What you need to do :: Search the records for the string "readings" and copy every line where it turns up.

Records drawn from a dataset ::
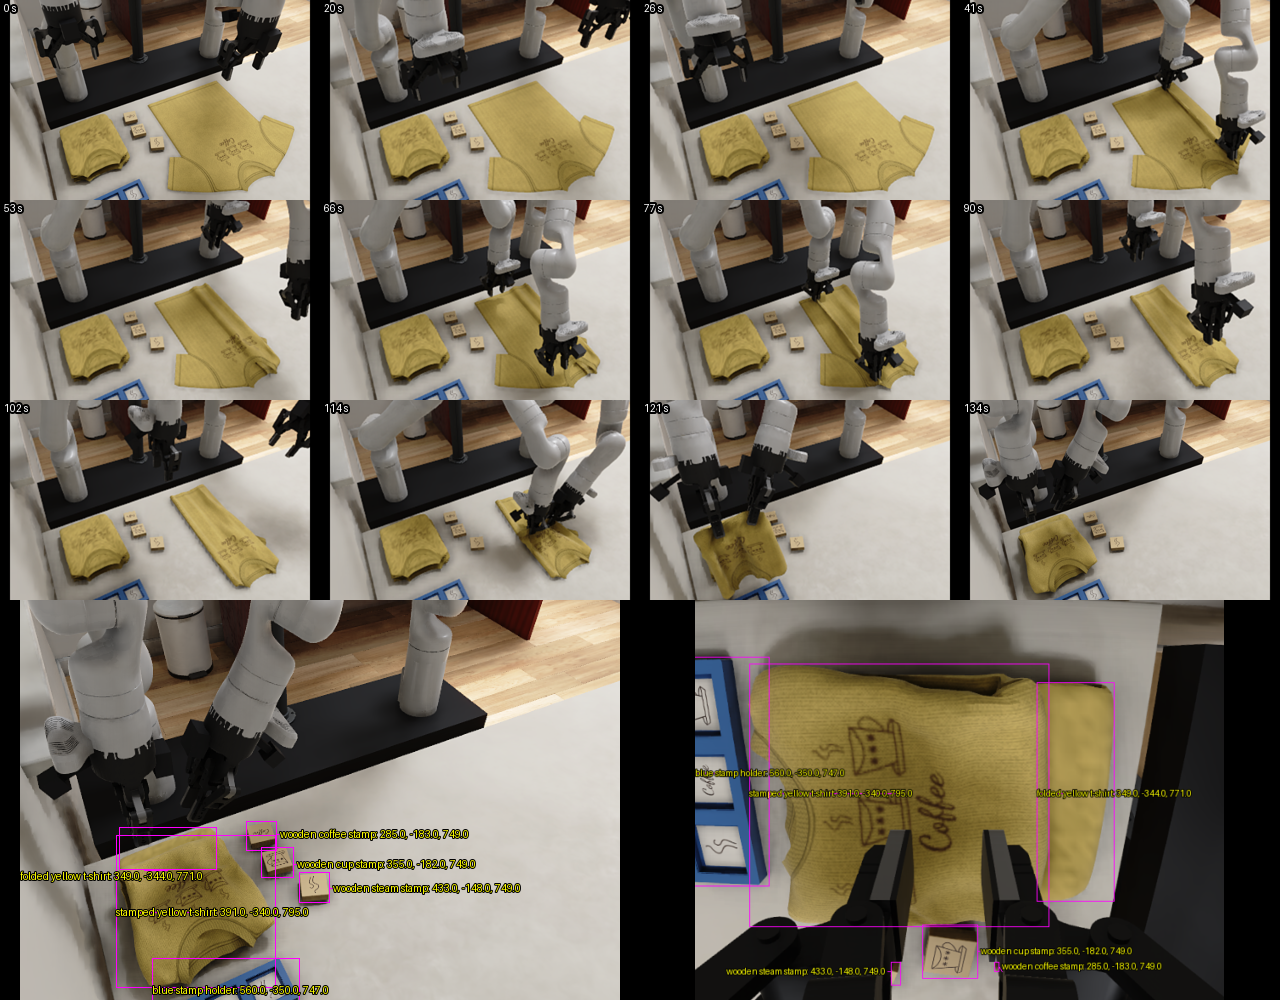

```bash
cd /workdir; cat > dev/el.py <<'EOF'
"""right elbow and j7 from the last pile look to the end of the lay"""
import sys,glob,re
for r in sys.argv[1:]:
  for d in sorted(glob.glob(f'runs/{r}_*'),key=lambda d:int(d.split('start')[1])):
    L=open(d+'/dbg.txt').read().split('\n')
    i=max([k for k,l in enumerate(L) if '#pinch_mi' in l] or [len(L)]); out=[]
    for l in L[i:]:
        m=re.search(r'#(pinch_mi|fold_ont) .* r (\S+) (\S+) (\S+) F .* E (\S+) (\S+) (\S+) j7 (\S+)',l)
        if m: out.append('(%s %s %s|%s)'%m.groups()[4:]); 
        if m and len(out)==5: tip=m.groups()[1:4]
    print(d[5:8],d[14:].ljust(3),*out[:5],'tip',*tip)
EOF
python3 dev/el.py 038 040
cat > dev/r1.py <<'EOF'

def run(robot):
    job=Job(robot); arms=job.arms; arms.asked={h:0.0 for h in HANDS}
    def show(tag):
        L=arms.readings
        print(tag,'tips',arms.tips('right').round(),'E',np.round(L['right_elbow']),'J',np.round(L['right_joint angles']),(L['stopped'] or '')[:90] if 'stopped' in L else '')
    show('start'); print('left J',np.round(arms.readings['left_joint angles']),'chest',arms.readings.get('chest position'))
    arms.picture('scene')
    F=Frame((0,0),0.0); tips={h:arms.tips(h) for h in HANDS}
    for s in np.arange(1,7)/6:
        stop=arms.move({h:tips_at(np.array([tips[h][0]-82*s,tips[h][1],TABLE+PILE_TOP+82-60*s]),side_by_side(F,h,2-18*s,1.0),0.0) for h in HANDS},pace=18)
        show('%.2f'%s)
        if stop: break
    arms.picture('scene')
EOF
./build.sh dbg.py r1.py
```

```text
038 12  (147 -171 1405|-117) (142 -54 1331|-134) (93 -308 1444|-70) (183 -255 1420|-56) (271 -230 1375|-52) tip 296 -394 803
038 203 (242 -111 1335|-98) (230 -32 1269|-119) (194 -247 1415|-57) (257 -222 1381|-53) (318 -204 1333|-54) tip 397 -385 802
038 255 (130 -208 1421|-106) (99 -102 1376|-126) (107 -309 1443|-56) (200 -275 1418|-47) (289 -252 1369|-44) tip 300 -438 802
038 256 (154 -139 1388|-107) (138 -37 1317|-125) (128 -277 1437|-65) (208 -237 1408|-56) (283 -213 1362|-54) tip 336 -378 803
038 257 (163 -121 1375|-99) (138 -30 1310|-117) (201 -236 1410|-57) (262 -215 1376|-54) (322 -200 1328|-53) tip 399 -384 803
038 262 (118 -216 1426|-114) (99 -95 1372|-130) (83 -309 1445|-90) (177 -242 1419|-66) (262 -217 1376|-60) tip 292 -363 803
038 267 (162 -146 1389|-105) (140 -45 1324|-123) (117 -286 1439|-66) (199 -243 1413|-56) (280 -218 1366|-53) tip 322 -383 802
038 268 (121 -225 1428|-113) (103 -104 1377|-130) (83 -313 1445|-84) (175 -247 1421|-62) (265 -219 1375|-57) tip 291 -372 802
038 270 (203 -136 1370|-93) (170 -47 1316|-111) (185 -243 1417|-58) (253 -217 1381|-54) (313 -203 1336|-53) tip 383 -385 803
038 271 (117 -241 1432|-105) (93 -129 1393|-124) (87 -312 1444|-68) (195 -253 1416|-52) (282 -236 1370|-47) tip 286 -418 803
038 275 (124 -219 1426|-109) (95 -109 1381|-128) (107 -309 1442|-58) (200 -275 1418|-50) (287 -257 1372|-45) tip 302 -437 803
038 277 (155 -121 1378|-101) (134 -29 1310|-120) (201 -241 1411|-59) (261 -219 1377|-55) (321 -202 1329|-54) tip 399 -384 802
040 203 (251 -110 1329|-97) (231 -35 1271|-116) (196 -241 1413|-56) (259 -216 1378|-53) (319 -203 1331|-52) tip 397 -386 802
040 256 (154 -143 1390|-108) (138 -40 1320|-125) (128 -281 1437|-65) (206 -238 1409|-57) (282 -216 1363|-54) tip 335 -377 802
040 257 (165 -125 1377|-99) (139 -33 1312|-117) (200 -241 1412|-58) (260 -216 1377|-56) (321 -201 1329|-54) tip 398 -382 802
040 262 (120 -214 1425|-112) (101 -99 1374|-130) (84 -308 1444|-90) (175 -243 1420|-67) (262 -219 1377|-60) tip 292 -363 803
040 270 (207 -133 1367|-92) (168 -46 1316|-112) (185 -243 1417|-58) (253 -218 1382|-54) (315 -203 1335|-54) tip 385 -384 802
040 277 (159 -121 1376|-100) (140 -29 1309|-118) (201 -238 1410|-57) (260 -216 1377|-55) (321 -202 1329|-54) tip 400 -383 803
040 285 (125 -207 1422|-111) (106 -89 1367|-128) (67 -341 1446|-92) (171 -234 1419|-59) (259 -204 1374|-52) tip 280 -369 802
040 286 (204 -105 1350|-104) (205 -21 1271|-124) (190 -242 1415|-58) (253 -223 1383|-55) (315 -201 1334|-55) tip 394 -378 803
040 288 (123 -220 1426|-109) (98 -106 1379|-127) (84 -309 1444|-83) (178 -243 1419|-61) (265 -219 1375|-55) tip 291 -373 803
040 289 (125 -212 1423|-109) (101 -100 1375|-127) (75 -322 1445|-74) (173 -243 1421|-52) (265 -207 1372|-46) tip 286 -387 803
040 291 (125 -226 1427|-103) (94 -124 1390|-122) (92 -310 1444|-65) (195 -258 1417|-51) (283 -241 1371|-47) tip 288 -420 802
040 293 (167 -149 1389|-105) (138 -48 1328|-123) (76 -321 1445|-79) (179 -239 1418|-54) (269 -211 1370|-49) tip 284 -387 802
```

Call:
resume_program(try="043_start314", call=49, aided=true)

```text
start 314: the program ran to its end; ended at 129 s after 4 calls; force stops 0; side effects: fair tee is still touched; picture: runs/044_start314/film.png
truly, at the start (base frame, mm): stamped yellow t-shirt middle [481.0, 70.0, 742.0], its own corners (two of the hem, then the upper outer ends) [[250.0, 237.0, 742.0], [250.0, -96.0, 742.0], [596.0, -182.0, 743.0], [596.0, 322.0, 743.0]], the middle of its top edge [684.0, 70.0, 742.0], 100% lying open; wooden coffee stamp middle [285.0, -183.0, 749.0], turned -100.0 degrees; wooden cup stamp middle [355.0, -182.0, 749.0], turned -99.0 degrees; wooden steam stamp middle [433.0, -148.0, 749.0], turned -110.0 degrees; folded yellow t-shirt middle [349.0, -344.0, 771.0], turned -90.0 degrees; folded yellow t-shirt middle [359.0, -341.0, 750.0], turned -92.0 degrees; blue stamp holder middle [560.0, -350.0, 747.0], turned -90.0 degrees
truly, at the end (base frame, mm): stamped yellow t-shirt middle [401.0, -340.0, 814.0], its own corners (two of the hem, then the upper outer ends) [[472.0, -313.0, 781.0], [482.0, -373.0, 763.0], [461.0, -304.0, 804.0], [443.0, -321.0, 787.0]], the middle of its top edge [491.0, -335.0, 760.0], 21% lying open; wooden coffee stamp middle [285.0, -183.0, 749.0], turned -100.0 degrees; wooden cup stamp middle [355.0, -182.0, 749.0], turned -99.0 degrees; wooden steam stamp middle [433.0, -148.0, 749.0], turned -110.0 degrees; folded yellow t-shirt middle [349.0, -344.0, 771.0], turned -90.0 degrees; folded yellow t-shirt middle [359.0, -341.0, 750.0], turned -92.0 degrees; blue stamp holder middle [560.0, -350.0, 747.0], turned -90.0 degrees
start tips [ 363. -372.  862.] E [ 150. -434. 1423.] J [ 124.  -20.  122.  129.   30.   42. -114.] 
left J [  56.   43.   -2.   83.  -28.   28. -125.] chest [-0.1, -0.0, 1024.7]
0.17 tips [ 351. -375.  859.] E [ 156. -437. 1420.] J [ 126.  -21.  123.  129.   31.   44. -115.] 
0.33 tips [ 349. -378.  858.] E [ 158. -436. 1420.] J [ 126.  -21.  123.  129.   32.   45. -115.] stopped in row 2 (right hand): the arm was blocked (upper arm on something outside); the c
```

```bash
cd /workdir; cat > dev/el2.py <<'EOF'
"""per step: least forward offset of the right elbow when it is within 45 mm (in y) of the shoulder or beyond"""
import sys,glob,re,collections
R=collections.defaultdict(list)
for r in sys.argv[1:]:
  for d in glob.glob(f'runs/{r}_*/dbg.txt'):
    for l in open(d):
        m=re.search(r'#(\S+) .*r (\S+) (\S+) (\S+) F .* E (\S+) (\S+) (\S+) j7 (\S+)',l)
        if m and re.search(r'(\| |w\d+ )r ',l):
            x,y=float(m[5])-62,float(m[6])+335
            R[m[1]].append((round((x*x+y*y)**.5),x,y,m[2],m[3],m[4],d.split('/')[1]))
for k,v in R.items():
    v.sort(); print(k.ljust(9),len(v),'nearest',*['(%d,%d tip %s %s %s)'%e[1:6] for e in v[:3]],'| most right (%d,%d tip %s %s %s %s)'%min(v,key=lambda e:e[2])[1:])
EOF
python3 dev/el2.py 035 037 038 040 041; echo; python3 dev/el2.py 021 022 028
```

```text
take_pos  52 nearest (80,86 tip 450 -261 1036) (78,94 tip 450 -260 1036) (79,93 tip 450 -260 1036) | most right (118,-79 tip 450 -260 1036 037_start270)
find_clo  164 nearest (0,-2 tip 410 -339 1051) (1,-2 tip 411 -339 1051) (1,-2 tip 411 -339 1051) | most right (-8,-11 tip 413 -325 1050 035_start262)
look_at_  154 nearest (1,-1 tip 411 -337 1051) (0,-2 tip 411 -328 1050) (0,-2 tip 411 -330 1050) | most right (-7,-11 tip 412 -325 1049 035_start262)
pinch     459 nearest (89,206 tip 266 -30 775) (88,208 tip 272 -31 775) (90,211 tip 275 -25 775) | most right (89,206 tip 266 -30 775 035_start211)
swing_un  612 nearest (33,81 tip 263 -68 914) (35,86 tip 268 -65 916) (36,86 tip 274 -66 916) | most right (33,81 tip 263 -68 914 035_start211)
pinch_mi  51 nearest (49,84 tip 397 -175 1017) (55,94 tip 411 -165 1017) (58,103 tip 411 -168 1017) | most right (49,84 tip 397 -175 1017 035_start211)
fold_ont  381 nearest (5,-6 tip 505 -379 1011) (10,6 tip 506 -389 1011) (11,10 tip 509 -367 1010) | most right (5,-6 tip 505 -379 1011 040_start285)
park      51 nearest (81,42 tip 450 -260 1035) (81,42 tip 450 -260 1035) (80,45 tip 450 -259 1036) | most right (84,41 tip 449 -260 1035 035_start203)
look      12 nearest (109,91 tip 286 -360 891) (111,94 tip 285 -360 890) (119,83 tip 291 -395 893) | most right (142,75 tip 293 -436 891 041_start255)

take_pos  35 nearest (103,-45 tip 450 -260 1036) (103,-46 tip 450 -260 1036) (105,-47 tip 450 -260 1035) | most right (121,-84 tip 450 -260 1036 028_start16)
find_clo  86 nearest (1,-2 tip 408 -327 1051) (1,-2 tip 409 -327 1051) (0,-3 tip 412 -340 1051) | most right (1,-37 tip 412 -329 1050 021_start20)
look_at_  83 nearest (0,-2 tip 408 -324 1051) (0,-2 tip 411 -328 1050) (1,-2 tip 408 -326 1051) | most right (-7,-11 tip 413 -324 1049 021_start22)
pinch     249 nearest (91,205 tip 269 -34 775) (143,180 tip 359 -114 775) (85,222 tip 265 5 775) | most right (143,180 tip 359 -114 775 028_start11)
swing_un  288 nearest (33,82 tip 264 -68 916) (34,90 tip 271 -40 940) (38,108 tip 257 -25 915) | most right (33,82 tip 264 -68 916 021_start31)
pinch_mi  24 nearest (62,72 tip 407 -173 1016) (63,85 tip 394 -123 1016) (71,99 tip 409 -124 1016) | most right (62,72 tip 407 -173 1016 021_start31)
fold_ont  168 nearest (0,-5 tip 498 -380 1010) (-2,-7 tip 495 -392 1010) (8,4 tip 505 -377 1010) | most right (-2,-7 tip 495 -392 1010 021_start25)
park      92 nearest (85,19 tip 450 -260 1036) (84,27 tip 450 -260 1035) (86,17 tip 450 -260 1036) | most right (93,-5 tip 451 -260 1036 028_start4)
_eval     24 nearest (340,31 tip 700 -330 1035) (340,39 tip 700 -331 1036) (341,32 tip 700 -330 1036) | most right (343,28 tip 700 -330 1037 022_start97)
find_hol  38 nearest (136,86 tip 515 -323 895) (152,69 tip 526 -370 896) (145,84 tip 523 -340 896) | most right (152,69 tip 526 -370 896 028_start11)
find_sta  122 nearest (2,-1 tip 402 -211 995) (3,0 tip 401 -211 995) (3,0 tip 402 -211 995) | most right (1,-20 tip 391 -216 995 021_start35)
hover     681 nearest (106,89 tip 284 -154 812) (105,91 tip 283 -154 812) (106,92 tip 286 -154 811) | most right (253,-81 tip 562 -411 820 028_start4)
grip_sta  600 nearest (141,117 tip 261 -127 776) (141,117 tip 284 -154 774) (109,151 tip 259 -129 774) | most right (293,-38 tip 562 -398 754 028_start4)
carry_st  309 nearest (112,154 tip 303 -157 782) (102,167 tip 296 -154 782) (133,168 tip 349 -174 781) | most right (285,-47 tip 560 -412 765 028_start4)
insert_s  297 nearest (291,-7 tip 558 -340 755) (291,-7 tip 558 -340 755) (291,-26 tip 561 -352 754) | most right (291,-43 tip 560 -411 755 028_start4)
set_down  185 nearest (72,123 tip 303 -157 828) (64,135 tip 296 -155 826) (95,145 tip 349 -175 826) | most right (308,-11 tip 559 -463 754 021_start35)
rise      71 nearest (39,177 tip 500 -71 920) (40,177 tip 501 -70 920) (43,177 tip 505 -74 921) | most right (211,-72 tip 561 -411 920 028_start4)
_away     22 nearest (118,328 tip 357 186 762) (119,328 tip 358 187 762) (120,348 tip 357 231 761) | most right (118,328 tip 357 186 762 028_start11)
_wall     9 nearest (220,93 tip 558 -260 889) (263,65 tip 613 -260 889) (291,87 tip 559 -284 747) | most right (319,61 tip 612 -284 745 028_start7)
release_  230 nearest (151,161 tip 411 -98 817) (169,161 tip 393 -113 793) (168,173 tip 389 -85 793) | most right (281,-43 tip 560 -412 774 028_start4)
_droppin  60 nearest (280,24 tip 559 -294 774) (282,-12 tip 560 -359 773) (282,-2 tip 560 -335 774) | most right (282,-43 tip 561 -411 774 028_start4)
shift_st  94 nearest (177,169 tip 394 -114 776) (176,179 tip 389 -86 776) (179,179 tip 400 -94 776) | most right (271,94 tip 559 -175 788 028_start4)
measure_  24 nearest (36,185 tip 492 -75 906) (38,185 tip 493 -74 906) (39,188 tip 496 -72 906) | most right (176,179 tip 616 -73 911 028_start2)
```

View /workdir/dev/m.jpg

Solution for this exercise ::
        L=arms.readings
    show('start'); print('left J',np.round(arms.readings['left_joint angles']),'chest',arms.readings.get('chest position'))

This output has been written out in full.